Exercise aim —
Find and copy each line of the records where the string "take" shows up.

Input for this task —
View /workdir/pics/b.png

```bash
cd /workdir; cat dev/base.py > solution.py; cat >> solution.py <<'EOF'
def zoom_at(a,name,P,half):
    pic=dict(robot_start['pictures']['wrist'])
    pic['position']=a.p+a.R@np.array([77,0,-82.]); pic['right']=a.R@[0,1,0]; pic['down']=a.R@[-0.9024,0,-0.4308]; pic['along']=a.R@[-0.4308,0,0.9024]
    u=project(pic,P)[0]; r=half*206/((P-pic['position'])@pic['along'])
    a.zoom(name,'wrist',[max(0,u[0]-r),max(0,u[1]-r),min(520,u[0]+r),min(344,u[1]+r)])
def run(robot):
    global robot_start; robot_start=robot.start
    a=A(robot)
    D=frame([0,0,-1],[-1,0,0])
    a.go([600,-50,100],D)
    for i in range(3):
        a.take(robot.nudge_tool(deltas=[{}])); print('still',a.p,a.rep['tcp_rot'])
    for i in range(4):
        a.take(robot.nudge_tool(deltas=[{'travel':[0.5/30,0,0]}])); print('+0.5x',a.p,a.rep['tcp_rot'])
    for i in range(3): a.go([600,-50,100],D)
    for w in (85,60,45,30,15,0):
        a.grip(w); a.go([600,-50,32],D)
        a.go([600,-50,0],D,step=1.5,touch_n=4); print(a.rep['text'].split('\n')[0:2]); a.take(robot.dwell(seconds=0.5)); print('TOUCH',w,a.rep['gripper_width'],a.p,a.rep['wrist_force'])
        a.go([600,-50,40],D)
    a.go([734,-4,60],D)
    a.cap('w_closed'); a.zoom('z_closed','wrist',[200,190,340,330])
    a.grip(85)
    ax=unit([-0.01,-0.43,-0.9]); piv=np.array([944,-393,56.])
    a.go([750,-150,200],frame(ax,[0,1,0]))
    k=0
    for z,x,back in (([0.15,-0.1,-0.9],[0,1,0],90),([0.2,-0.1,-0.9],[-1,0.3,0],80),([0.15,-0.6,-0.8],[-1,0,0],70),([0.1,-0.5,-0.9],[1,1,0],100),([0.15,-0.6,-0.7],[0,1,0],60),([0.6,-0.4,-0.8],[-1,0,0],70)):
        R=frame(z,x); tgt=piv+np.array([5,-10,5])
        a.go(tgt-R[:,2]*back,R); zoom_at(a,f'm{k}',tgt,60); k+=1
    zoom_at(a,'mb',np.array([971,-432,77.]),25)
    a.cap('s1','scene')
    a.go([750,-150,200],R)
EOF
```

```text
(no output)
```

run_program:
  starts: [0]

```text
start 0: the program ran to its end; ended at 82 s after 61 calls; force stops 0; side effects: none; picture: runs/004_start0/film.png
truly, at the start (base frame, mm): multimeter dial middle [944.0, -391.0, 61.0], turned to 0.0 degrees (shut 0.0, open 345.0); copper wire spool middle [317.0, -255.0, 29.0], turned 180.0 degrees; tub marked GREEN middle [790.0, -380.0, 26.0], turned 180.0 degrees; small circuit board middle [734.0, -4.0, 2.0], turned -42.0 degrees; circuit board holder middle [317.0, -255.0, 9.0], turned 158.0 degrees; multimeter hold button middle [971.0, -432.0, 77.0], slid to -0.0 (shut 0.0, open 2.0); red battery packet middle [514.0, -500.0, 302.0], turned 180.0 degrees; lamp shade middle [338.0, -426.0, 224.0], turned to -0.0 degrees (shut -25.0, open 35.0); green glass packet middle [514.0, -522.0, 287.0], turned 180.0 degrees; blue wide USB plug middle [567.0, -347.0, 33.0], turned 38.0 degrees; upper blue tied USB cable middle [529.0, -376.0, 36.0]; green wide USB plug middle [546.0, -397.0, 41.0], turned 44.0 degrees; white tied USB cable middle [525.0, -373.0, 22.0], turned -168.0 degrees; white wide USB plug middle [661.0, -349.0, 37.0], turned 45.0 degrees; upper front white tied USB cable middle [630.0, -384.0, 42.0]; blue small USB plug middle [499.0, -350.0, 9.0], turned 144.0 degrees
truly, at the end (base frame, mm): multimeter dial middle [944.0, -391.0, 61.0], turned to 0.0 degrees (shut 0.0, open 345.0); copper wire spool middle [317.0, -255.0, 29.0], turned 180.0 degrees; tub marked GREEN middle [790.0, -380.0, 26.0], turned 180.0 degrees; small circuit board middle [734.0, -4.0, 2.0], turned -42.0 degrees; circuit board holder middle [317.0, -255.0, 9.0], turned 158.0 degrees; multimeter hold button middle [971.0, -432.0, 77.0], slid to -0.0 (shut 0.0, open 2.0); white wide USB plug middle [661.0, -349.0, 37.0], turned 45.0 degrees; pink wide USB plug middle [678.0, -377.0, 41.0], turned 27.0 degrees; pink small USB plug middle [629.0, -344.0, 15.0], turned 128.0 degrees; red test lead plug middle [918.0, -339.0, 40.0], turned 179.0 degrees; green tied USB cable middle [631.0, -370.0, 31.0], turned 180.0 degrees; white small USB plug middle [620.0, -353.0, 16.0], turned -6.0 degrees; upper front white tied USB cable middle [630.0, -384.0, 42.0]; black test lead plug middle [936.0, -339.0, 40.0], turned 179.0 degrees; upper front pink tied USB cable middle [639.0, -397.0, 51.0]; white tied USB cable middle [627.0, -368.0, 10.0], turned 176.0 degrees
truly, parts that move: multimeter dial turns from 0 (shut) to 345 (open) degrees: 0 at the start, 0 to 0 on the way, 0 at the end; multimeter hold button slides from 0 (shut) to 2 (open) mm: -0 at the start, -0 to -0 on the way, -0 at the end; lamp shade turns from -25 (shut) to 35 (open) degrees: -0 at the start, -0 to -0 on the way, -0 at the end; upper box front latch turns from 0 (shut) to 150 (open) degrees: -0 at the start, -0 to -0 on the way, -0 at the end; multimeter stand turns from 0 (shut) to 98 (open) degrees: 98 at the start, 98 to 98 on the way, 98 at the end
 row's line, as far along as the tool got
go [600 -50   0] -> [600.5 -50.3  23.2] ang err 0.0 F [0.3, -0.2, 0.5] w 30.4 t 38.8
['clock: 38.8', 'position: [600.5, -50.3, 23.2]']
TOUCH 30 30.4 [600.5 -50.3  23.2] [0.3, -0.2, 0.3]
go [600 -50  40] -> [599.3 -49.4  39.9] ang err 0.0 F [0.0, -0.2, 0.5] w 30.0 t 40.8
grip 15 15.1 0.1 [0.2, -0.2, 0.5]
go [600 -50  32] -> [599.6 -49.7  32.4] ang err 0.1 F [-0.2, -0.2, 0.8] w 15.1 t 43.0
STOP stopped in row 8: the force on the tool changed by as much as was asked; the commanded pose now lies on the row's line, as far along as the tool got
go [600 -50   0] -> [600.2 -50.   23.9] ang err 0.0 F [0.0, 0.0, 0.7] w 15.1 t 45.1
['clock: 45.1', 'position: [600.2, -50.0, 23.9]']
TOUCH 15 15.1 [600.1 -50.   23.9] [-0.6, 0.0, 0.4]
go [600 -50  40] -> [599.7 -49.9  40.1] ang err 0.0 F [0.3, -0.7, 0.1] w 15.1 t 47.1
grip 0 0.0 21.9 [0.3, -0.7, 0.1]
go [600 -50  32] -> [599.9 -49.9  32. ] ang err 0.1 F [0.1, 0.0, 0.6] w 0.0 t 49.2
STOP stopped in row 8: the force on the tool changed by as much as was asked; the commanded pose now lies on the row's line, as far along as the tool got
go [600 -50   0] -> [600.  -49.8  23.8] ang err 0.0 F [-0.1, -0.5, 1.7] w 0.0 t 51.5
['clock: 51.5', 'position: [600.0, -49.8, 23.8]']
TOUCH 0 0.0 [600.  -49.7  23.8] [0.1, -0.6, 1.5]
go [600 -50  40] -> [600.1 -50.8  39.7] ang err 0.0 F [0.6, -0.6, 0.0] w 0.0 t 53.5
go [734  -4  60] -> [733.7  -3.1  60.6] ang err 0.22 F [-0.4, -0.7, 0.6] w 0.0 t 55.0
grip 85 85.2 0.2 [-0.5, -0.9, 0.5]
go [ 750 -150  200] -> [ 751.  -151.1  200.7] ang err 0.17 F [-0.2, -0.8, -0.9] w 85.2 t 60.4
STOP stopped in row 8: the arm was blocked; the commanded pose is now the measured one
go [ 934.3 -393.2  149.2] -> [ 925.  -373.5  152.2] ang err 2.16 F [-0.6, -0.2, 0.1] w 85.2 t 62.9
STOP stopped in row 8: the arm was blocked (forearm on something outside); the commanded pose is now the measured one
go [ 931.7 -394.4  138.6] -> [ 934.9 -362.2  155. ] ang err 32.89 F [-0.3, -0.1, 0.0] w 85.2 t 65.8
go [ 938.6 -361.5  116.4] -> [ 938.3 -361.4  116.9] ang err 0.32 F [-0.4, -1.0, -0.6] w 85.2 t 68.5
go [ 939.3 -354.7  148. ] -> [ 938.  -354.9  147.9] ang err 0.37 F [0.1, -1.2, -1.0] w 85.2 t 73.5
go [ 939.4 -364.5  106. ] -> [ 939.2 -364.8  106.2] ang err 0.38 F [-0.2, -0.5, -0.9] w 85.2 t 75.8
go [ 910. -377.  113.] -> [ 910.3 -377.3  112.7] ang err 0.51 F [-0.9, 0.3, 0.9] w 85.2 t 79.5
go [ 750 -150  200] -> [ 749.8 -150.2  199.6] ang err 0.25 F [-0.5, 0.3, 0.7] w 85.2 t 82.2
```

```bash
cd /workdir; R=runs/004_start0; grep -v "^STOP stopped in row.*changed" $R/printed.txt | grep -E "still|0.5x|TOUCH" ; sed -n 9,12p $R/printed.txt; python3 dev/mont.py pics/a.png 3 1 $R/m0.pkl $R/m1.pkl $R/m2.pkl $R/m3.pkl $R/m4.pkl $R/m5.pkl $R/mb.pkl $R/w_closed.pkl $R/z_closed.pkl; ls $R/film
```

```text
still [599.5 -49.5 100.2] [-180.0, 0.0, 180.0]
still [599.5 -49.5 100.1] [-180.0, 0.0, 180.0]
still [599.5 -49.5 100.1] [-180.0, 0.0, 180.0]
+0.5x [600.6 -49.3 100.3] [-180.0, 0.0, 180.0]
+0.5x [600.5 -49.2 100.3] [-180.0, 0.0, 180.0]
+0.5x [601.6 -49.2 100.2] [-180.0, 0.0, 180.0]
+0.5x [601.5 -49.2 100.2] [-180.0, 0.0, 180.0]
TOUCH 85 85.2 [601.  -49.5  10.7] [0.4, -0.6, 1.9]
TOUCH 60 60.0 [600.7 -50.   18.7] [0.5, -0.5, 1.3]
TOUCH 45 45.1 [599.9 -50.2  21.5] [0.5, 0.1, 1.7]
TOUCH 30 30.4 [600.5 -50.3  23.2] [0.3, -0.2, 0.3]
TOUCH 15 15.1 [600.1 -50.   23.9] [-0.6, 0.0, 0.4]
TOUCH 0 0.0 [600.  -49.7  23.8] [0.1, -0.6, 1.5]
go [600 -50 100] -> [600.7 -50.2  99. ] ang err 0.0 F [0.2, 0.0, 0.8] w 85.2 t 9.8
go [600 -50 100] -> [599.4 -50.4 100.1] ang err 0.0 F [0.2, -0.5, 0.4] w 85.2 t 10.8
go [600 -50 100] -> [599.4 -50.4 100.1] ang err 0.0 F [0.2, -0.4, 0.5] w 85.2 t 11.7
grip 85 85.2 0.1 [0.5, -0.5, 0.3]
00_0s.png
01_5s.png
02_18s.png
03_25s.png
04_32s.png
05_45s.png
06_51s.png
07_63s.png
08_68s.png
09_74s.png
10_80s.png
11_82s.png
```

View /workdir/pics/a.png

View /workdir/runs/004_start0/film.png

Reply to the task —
        a.take(robot.nudge_tool(deltas=[{}])); print('still',a.p,a.rep['tcp_rot'])
        a.take(robot.nudge_tool(deltas=[{'travel':[0.5/30,0,0]}])); print('+0.5x',a.p,a.rep['tcp_rot'])
        a.go([600,-50,0],D,step=1.5,touch_n=4); print(a.rep['text'].split('\n')[0:2]); a.take(robot.dwell(seconds=0.5)); print('TOUCH',w,a.rep['gripper_width'],a.p,a.rep['wrist_force'])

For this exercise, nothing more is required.